Authors are Susanne Rohn, Jan Schroeder, Henriette Riedel, Dietrich Polenz, Katarina Stanko, Anja Reutzel-Selke, Peter Tang, Lydia Brusendorf, Nathanael Raschzok, Peter Neuhaus, Johann Pratschke, Birgit Sawitzki, Igor M. Sauer, and Martina T. Mogl.
Aim of the project was the evaluation of a new concept for in vivo tissue engineering using autologous primary human hepatocytes and hepatic progenitor cells isolated from diseased livers explanted during orthotopic liver transplantation (LTx). Cells will be isolated and infused into the spleen for repopulation of the allogeneic liver graft. The latter is serving as biological matrix for the engraftment of autologous cells. Once these cells have engrafted, it is assumed that autologous cells will repopulate the allogeneic liver, since they should have a selective advantage due to their autologous origin. It is postulated that this will lead to a neo-hybrid liver graft, reducing immunogenicity and inducing immunoregulation thus minimizing the need for extensive immunosuppression and eventually inducing operational tolerance.

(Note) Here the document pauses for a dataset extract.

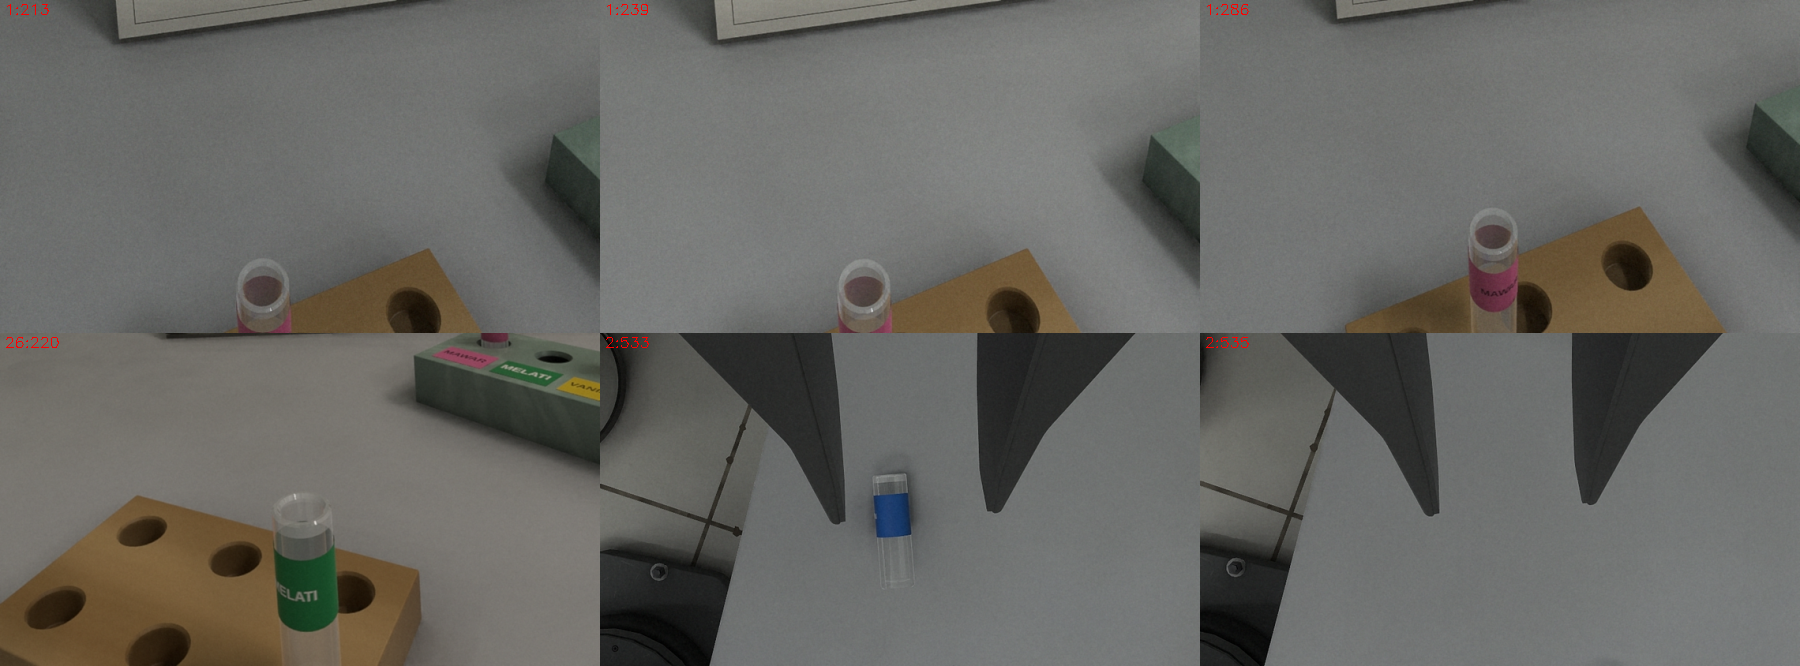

We therefore developed a new rat model for combined liver and liver cell transplantation under stable immunosuppression. Immunohistochemistry demonstrated the engraftment of transplanted cells, as confirmed by fluorescence in-situ hybridization, showing repopulation of the liver graft with 15.6 % male cells (± 1.8 SEM) at day 90. The quantitative PCR revealed 14.15 % (mean ± 5.09 SEM) male DNA at day 90. Engraftment of transplanted autologous cells after combined liver and cell transplantation was achieved for up to 90 days under immunosuppression. Immunohistochemistry indicated cell proliferation, and the fluorescence in-situ hybridization results were partly confirmed by quantitative RT-PCR. This new protocol in rats appears feasible to address long-term function and eventually induction of operational tolerance in the future.